The Court of Appeal recently revisited this topic in Fortress Carlyle Peter St. Inc. v. Ricki’s Construction and Painting Inc., 2019 ONCA 866, where it was held that a time is of the essence clause is not enforceable by a party that acts in bad faith.

In that decision, the plaintiff, Fortress Carlyle Peter St. Inc. (Fortress) entered into an agreement to purchase a commercial property in Toronto from the defendant, Ricki’s Construction and Painting Inc. (Ricki’s).

Fortress had tried to purchase the property from Ricki’s since 2013 as part of a large-scale condominium development project. Finally, in the summer of 2017, the parties reached a deal. But the property had four commercial tenants, one of which was 1739474 Ontario Inc. (173), a company owned by the brother of the owner of Ricki’s.

A letter of intent was signed. Fortress agreed that it would buy the property for $4.5 million, subject to it being satisfied with the leases that encumbered the property.

After reviewing the leases, Fortress informed Ricki’s that it was satisfied, and the parties signed an agreement of purchase and sale. Fortress had noted that 173’s lease contained a provision allowing it to be terminated on 90 days’ notice.

The agreement contained the following terms:

  • The deal would close on August 13, 2018 at 6 pm.
  • Ricki’s would provide Fortress with estoppel certificates for all leases in the building at least five days before the closing date.
  • Fortress would pay a $1 million deposit.
  • Time would be of the essence.

All the tenants left the building long before the closing date, except for 173.

Ricki’s didn’t provide the estoppel certificate for 173’s lease to its lawyer until the morning of the closing date. Not only was the certificate late, it was incorrect. Instead of stating that the lease could be terminated in 90 days, the certificate was changed to state that termination of the lease “was to be negotiated between the parties”.

At about noon on the closing date, the altered estoppel certificate was sent to Fortress’s lawyer, who advised that the alteration was not acceptable. The correct estoppel certificate wasn’t sent to Fortress’s lawyer until close to 5 pm. Fortress then asked for a little time to review the certificate and requested that the closing date be extended until the next morning.

At 6 pm, Ricki’s counsel informed Fortress’s counsel that Ricki’s had delivered all the necessary closing documents and was ready to close; and if the closing funds weren’t delivered by Fortress by 6 pm, it would be in default and the agreement would be terminated with no extensions. (The court noted that it was difficult to characterize this statement. Because if it was meant to be a warning, it was already too late the moment it was sent).

At 6:19 pm, Fortress’s lawyer confirmed that the closing funds were transferred, and the owner of Ricki’s was advised of this at 6:20 pm. He responded that the transaction was dead and Fortress’s deposit was forfeited.

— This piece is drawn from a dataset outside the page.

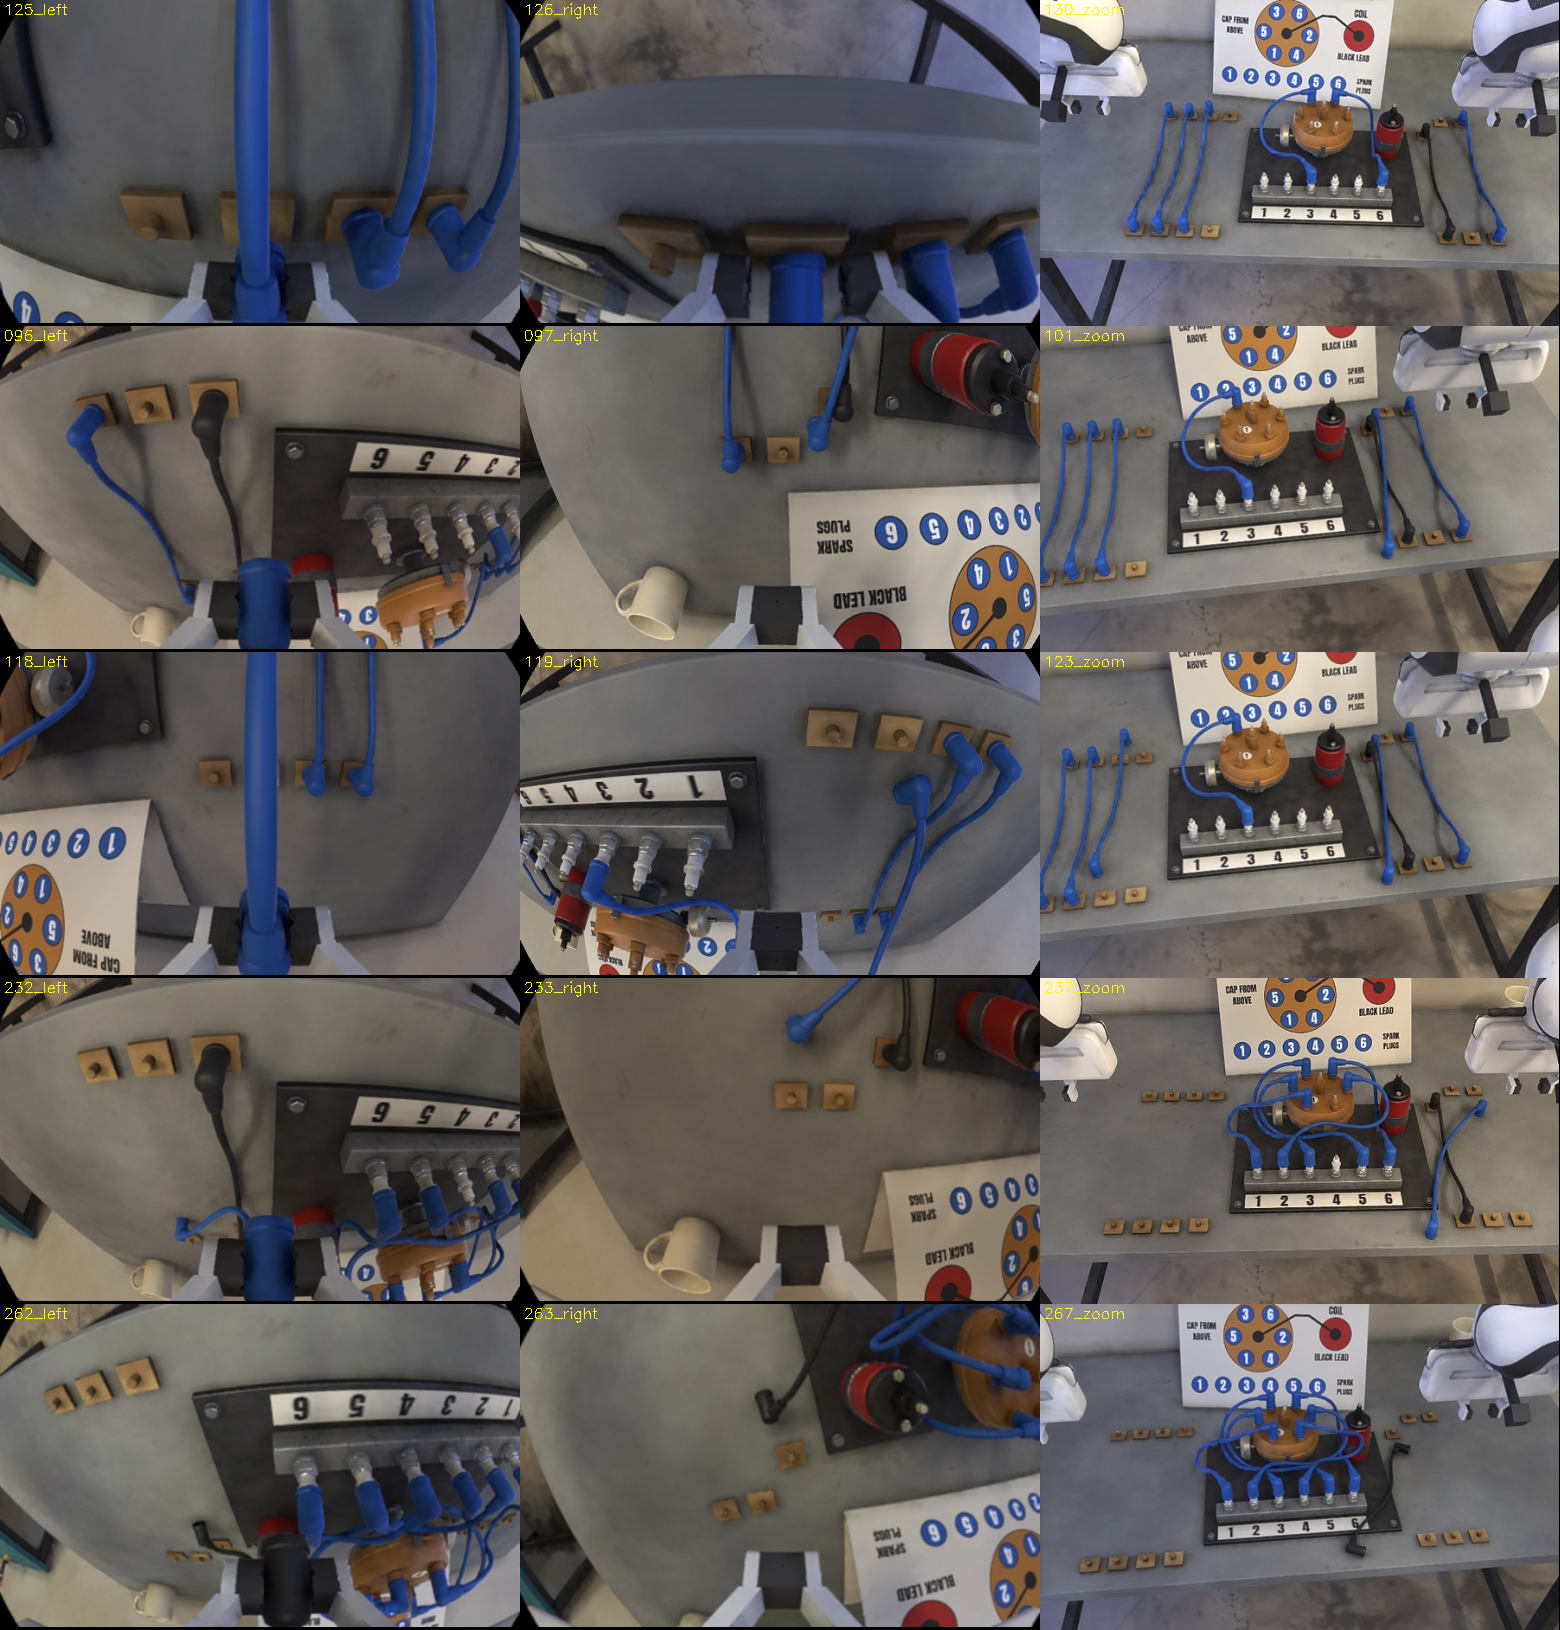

Just over a week later, Fortress sued for specific performance and brought a summary judgment motion for this relief. Ricki’s brought its own summary judgment motion to have Fortress’s claim dismissed on the basis that Fortress breached the time is of the essence clause.

Fortress’s claim for specific performance was granted and Ricki’s motion was dismissed.

The court explained that for a party (in this case Ricki’s) to insist on time being of the essence two preconditions had to be met:

  • The party had to have shown itself to be ready, desirous, prompt, and eager to carry out the agreement.
  • The party could not have been the cause of the delay or default in performing the agreement.

In this case, neither of these conditions was satisfied. In failing to deliver the estoppel certificate on time and, by initially providing an incorrect certificate, Ricki’s not only breached the sale agreement, but it also acted in bad faith. Due to its conduct, Ricki’s could not insist on time being of the essence and it was therefore not entitled to terminate the agreement and retain the deposit, even though Fortress technically did not meet the 6 pm deadline.

Fortress, on the other hand, was held to have acted in good faith and had satisfied the preconditions for a specific performance claim. Namely, it would have been able to close the transaction on August 13, if it hadn’t been for Ricki’s misconduct. Most notably, the court determined that the delivery of the estoppel certificate was critical to Fortress’s development plans. And delivering it one hour before the 6 pm closing time precluded Ricki’s from relying on the time is of the essence provision in the agreement.

The court went as far as to state that late delivery of the estoppel certificate was likely a tactical decision by Ricki’s to frustrate Fortress’s ability to close the sale in a timely manner.

The court also noted that even if both parties had been at fault for not closing on time, Fortress should still be granted specific performance. Because when both parties to a contract are in breach, the contract remains alive with time no longer of the essence.

However, either party can restore time of the essence by giving reasonable notice for a new date of performance. That is what occurred in this case. When Fortress’s counsel asked for the closing date to be extended for one day to give Fortress time to review the estoppel certificate, Fortress was proposing a new reasonable date, where time would be of the essence. By refusing this reasonable request, Ricki’s couldn’t claim that time was of the essence.

Both the Hunt Club and Fortress decisions demonstrate that, while time is of the essence clauses are powerful, they’re also quite fragile.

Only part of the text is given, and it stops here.